A Pacific Aerospace Corporation 750XL, the first passenger-carrying aircraft designed and built in New Zealand, has crashed at sea while being delivered to its American buyer. Early reports said the plane may have experienced mechanical problems.
The pilot, Kelvin Stark, 58, of Tauranga, died in the controlled crash, which was observed by an airborne US Coast Guard crew that had guided him through the emergency landing.
Mr Stark was delivering the aircraft, one of the first sold by Hamilton-based Pacific Aerospace Corporation (PAC), to Utility Aircraft Corporation, a Woodland, California-based company that converts planes for skydiving and acts as PAC's distributor in the Americas.
According to wire reports, the crash took place about 310 miles (496 km) from land at Monterey, California, when Mr Stark was forced to attempt an emergency water landing because he had run out of fuel.
The attempt took place during daylight, at around 9 am local time, and appeared to go smoothly, according to Coast Guard Lt Geoff Borree, who was part of the rescue team that observed the crash and had been waiting to drop Mr Stark a raft.
His landing "wasn't violent at all," Lt Borree said. "He obviously had some good piloting skills."
But Mr Stark did not emerge and the Coast Guard then called in parajumpers, an Air Force plane and a nearby commercial vessel to assist in a deep sea rescue. The jumpers arrived about three hours later and found Mr Stark in the submerged cockpit of his overturned plane, according to the Associated Press, citing Veronica Bandrowsky, a Coast Guard spokeswoman.
Rough seas made it impossible to immediately retrieve Mr Stark from the plane and Lt Boree said it was not clear whether Mr Stark had been knocked unconscious on impact or become trapped in the plane after the landing, which had caused the aircraft to flip onto its top.
Mr Stark's brother-in-law, Mike Fletcher, told the New Zealand Herald that the plane was either low on fuel or developed a fuel-transfer problem involving one of the fuel tanks inside the plane.
The plane should have been carrying enough fuel for 17 hours of flight but Mr Stark reported he was low on fuel after only 11 hours in the air. According to the AP, he had only 45 minutes of fuel left when the Coast Guard team caught up with him at 10,000 feet.

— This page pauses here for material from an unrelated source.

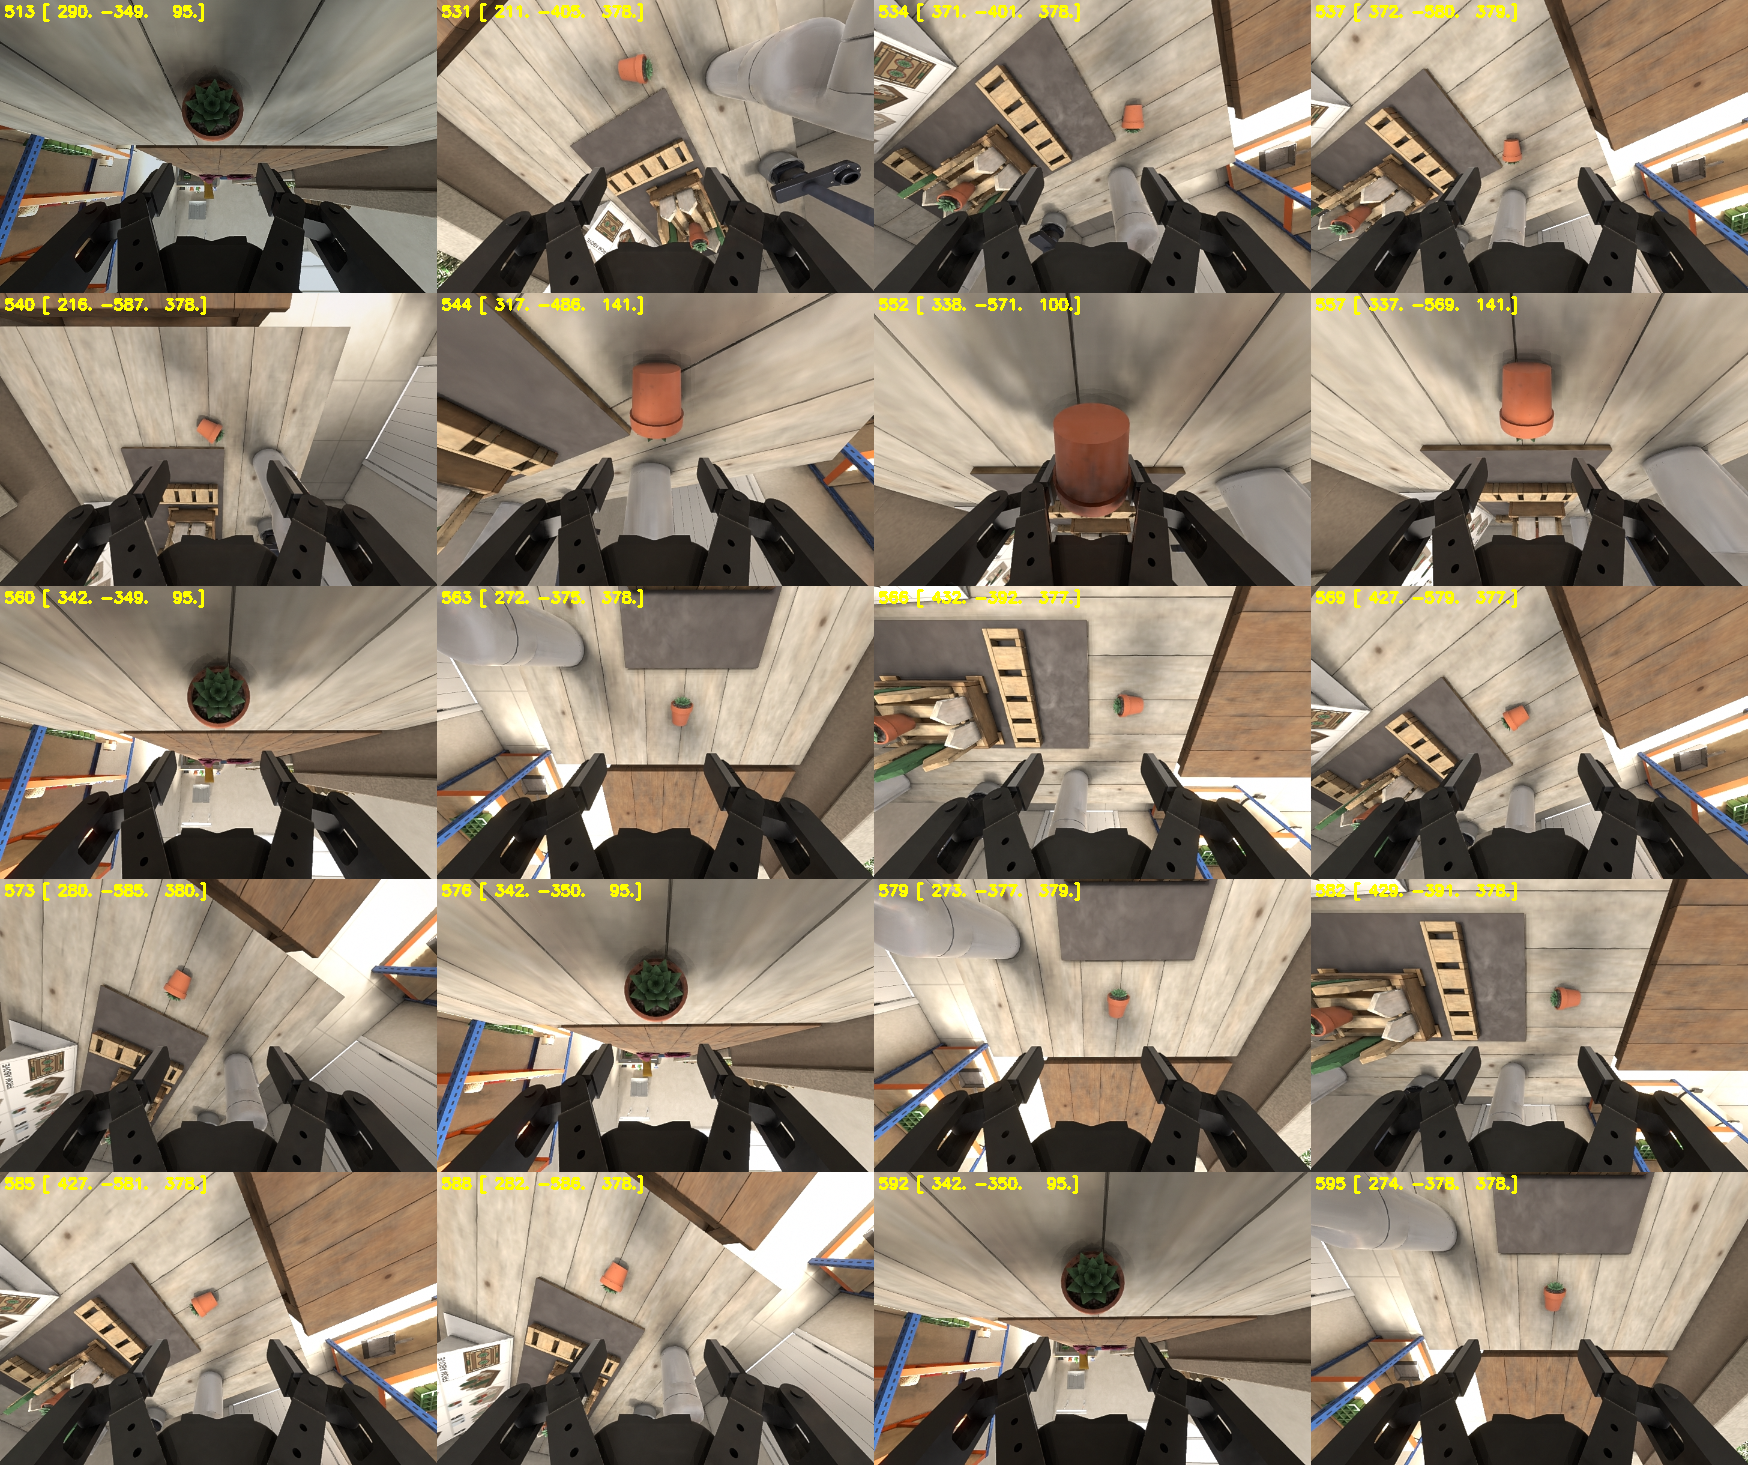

Ray Ferrell, one of Utility Aircraft's owners, told the AP that the loss of the aircraft was disheartening, "but it's no comparison to the loss of Kelvin. He was talented man."
In August, the first plane off the 750XL's Hamilton production line was purchased by Taupo's Great Lake Skydive Center.
PAC says it has firm orders or sales for 18 of the PAC750XL aircraft, which was specially designed for the rapidly growing skydiving market and can carry 17 passengers, but which can also function in a variety of other contexts.
It said before the crash that it had received options for another 260 of the new aircraft.
The company says that in addition to being the first aircraft designed and built in New Zealand, it is also the first new aircraft built in the last 25 years specifically to target the burgeoning adventure parachuting market.
The aircraft can take 17 fully kitted skydivers to 3600 metres in 12 minutes and can cruise at 160 knots for up to five hours with a full passenger load.
In October, Mr Stark flew a prototype of the plane to the United States for testing by the FAA.
That flight took four days and the plane was fitted out with additional fuel tanks for the trip.
The company says the flight took refueling stops at Pago Pago, American Samoa, (a 10.5 hour flight from Hamilton), Christmas Island, part of the Kiribati Group (9.5hr from Pago Pago), Hilo, Hawaii (after 7.5 hrs flying from Christmas Island) and finally reaching Davis Airfield (California) after a mammoth 16 hr flight. Total flight time was 43.5hrs, over four days.
The plane crashed while duplicating the last leg of that run, between Hawaii and Davis Airfield.
The plane is not yet certified by the Federal Aviation Administration, which will join with the National Transportation Safety Board in the investigation into the crash.
The plane and Mr Stark's body are in water judged too deep for recovery.
The doomed single-engine turbo-prop, priced at $US994,000 ($1.7 million NZD), was the third off the PAC production line, according to The San Franscisco Chronicle.